Shrapnel is really only useful for grenades, and even for grenades, it is basically only useful when you get in the 15+ seconds on target range, which doesn’t happen very often, or mass-AoE situations.
Mork’s post above does a pretty good job of showing how the traits are tied so specifically to a certain skill combinations that most of the choices are virtually made for you.
Ok I had some time to talk through some of the engineer discussion. Overall Engineer is in a difficult place because they have a ton of good adept traits, not a lot of good master traits, and again a good # of grandmasters so you end up spreading points fairly diversly to get all the good adept traits but lose out on a lot of power by failing to get as many grandmaster traits. Here is what I see a lot of talk about:
Incendiary Powder
Moving this was just something that was a long time coming. It was simply forcing almost every engineer into 10 points in Explosives which was really hurting build diversity. We have tried to counter this by improving other triats that might now be reachable by dropping those 10 points. For example Modified Ammunition, Elixir Infuxed Bombs, and Armor Mods. Now all three of these lines, some more than others, have a strong reason to invest 30 points to match the strong grandmasters already in the other lines.Grenadier, Autodefense Bomb Dispenser, HGH, and Automated Response.
People aren’t using IP to the exclusion of other traits because the other traits aren’t good enough. The uses for the GM traits are very specific, and even though they may be appropriately balanced, they tend to force you to go all in on a specific thing.
It is very hard to make a good build using Elixir Infused bombs and grenadier because both of those traits push you to sit in one kit to the exclusion of everything else.
HGH is similar in that it probably isn’t worth the investment unless you have multiple elixirs, which prevents you from taking advantage of a ton of other skills and traits.
The change to Modified Ammunition is a big help, but I suspect that it is really only going to make grenade builds even more dominant thanks to the plethora of conditions you can produce with p/p nades (blind, bleeding, poison, chill, confusion, cripple, immobilize, vulnerability, burning, and the poison field provides access to weakness as well).
Balancing the engineer is difficult because of the class design.
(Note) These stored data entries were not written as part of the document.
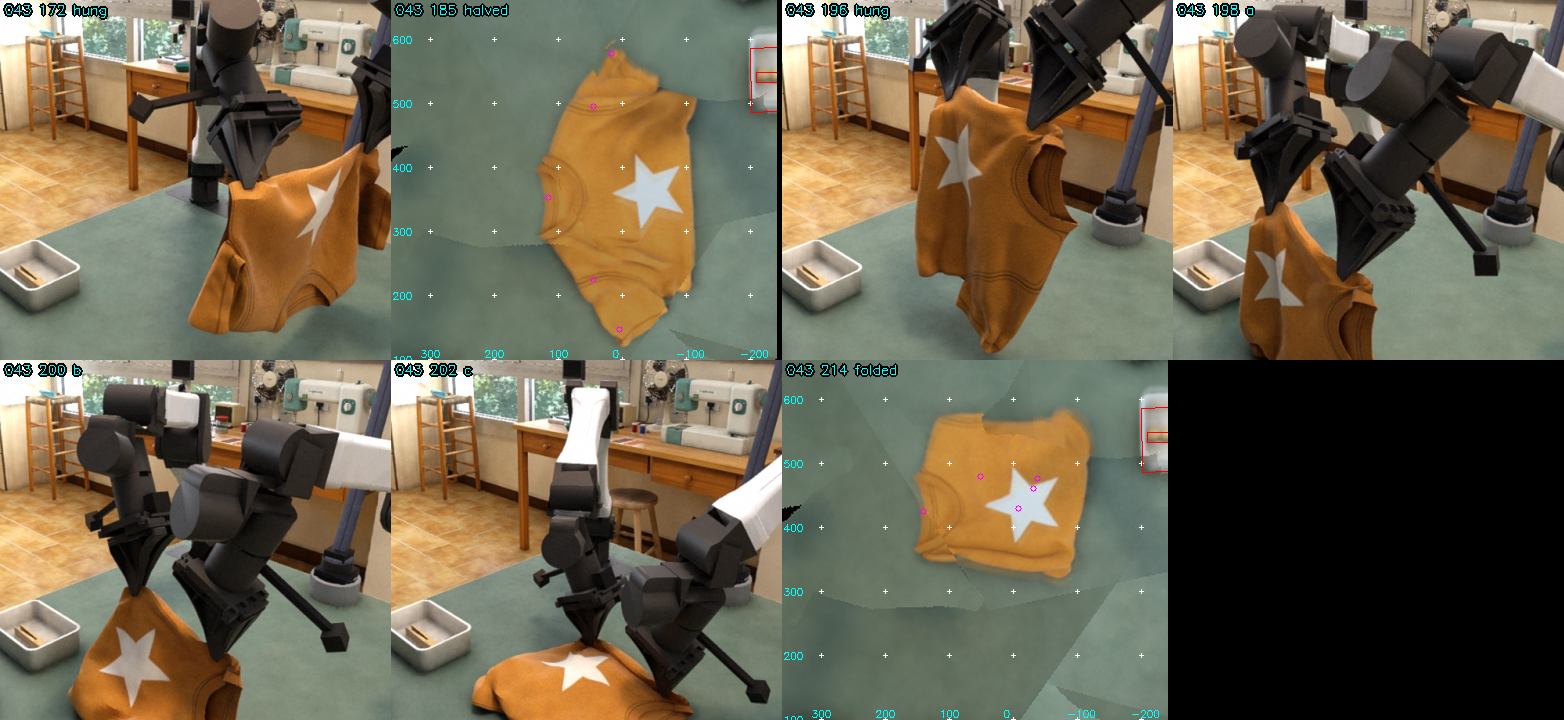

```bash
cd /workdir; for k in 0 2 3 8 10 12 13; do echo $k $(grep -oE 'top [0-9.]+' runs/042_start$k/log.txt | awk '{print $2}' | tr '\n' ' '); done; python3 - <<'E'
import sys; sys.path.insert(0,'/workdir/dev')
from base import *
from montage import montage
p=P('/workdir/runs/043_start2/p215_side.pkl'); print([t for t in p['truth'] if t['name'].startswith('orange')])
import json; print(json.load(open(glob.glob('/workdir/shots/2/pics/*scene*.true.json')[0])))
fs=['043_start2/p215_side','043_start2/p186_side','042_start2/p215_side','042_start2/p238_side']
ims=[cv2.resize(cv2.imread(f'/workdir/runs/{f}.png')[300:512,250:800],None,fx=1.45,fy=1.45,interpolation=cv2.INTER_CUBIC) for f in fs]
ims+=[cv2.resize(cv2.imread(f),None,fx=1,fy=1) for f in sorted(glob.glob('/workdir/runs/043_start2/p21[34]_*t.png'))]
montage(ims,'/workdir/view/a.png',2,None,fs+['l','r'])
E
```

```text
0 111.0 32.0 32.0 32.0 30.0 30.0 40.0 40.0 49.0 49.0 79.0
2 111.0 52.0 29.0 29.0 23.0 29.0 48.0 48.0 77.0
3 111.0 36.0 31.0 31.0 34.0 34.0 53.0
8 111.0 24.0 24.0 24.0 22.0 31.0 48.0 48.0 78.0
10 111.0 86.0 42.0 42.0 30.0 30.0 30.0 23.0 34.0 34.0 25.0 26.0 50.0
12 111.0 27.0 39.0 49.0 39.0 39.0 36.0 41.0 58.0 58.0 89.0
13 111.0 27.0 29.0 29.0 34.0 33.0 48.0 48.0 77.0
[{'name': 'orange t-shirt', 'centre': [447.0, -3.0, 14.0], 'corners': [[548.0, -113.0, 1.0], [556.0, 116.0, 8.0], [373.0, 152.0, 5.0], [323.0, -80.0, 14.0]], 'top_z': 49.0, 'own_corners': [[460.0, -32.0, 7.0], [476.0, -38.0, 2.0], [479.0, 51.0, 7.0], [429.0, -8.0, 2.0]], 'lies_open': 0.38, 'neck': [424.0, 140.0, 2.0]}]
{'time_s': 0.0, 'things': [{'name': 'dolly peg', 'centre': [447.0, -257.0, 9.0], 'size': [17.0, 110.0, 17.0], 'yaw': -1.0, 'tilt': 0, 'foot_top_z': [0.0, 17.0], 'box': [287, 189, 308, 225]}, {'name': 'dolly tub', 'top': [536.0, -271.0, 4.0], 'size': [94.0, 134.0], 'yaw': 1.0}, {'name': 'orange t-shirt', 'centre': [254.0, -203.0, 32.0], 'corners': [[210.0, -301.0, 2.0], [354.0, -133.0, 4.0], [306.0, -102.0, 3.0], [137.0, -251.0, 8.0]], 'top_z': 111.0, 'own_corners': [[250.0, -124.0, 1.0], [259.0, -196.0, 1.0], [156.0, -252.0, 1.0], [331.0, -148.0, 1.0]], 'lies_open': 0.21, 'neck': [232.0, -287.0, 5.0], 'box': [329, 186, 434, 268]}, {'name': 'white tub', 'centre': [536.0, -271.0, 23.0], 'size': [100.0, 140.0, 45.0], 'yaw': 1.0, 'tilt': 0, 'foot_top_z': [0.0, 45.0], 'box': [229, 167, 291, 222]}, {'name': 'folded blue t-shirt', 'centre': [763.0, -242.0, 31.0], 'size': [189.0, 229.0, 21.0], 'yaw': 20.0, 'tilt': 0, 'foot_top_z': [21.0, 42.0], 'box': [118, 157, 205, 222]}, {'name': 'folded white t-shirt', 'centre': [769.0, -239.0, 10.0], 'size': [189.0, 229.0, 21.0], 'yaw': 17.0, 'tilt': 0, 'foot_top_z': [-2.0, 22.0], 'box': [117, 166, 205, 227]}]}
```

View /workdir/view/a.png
The fact that an engineer can have as few as 1 weapon set, and potentially as many as 4 makes balancing the class a very tricky balancing act.
It seems like the design intent for the kits and weapons was to make them pretty mediocre out of the box, but allow you to spec them into something decent. What this has led to is traits like Grenadier or Juggernaut, which are nearly mandatory to make the kits function at any kind of reasonable level.
I think the overall tilt needs to be to make the traits somewhat more broadly applicable, but allow them to be more build defining than they are today.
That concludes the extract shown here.